I was a colleague of Norman Lamb, who was formerly a Minister in the department. He was one of the people who was, as a Minister, most active in addressing the issue of the overuse of force in mental health. This is a campaign that he has continued to develop in his chairmanship of South London and Maudsley NHS Foundation Trust. It is a subject that I am very glad we are focusing on again.

Anybody who has visited a mental health facility in which there are people who are having acute episodes will know that there are times when, for the safety of the person and the safety of others, it is necessary sometimes to use restraint.
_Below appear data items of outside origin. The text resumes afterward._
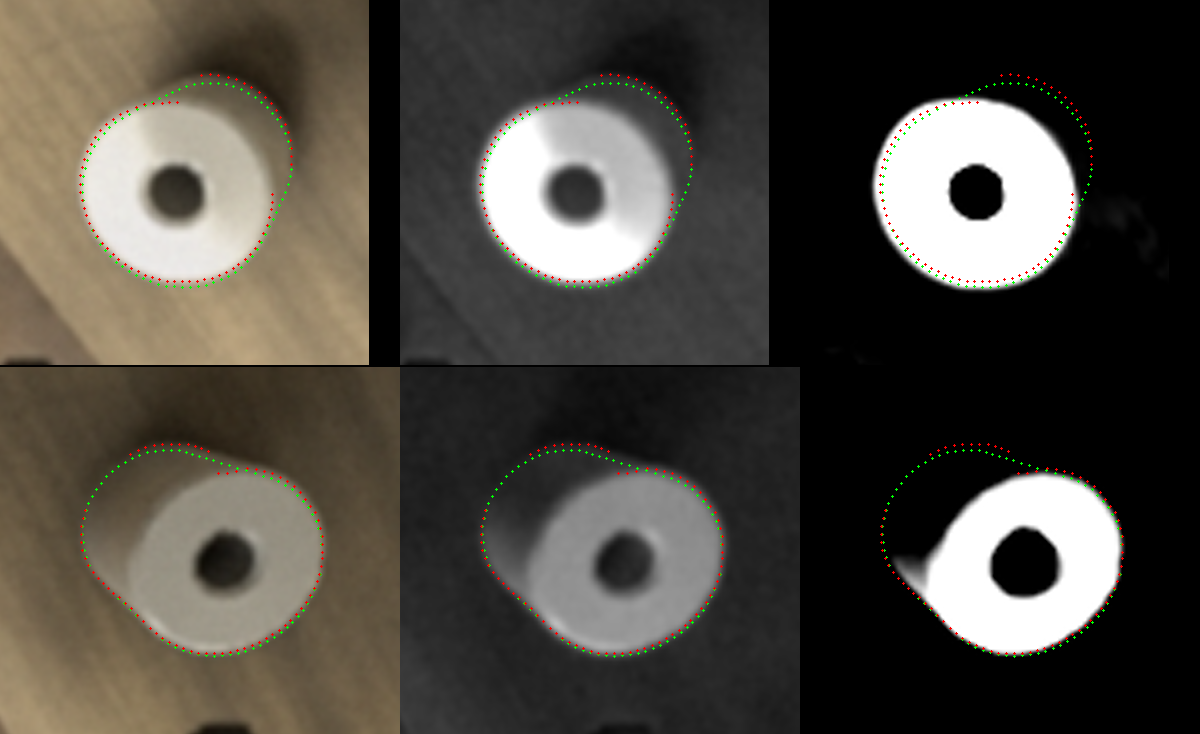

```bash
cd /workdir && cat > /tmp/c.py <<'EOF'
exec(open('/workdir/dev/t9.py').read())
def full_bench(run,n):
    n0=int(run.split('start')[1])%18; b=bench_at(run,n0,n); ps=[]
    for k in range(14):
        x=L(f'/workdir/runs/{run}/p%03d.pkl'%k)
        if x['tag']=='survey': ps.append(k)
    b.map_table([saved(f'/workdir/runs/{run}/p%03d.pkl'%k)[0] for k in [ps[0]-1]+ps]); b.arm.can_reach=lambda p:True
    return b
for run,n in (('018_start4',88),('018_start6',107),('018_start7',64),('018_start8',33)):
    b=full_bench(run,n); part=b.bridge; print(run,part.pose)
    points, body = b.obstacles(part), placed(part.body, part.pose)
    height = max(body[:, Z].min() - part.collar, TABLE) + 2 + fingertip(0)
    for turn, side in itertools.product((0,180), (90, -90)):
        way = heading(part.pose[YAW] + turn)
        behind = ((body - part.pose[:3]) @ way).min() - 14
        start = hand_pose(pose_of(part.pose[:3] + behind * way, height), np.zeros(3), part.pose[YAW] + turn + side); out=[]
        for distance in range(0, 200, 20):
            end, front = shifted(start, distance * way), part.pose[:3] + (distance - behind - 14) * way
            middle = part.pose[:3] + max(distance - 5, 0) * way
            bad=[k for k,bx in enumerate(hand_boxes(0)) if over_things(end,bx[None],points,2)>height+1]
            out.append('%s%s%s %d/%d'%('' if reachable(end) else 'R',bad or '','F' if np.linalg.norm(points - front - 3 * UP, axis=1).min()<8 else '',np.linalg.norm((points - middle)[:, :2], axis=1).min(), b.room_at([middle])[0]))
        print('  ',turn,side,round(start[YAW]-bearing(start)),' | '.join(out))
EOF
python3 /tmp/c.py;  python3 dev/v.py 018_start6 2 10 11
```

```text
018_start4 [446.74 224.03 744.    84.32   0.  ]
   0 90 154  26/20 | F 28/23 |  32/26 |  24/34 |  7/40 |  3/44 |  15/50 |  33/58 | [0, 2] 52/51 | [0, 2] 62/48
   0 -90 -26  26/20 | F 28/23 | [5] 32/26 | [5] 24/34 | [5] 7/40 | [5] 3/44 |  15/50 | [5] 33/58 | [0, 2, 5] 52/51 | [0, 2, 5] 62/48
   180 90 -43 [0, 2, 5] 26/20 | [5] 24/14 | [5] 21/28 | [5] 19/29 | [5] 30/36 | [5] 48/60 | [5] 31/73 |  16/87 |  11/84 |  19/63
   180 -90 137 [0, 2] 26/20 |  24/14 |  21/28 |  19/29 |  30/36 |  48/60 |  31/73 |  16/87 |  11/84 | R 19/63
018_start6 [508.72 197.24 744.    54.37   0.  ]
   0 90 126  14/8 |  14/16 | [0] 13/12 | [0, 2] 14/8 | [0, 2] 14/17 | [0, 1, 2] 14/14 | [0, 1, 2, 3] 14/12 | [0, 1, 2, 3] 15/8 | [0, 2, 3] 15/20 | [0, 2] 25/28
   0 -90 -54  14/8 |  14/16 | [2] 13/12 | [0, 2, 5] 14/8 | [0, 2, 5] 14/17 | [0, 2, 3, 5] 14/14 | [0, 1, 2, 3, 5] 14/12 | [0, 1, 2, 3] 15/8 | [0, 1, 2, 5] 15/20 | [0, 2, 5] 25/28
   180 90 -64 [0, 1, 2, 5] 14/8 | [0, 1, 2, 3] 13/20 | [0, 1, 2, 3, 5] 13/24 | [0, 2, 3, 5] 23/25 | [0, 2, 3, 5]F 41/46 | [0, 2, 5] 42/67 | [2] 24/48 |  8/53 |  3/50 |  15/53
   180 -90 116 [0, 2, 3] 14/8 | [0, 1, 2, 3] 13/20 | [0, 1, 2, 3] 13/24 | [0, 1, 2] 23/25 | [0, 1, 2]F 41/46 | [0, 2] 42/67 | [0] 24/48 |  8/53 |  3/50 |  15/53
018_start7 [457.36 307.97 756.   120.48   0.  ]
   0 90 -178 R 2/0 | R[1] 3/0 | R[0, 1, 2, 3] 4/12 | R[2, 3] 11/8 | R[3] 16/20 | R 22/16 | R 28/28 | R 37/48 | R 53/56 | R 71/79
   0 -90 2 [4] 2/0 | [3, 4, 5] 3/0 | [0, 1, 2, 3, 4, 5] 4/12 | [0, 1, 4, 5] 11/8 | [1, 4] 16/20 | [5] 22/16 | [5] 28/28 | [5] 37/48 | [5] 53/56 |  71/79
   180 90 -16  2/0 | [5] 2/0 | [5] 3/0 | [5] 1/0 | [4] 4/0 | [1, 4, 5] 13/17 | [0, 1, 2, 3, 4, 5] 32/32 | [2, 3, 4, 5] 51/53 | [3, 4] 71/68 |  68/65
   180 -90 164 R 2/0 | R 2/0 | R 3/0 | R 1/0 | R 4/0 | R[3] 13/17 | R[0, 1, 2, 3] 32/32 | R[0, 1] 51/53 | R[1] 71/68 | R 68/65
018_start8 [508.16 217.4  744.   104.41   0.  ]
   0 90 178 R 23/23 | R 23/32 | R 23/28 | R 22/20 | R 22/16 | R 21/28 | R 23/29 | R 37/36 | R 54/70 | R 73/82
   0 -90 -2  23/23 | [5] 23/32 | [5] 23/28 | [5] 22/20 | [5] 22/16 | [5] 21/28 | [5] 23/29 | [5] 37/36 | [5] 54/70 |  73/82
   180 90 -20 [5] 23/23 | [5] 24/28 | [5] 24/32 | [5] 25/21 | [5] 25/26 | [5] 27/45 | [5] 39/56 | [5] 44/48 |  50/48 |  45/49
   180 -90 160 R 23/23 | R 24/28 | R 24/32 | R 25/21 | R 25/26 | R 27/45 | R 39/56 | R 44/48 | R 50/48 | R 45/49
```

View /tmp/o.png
However, as I think the noble Earl was alluding to in his introduction, the overuse and frequent use of force is often an indicator of substandard care. Therefore, it is very important that incidences of use of force and the reasons for it, as in his carefully crafted amendment, are recorded.

There are two things that I want to pick up with the noble Earl. His amendment is very carefully crafted. In his introduction to it, he referred throughout to children, but his amendment relates not just to children but to all mental health patients. For that reason, I wish to concentrate on proposed new subsection (9). It says:

“In subsection (4)(k) the ‘relevant characteristics’ in relation to a patient mean—”,

and then lists all of the protected characteristics within the Equality Act, with one omission: gender reassignment. I therefore wish to ask him simply why people undergoing gender reassignment do not merit the same protection as everybody else.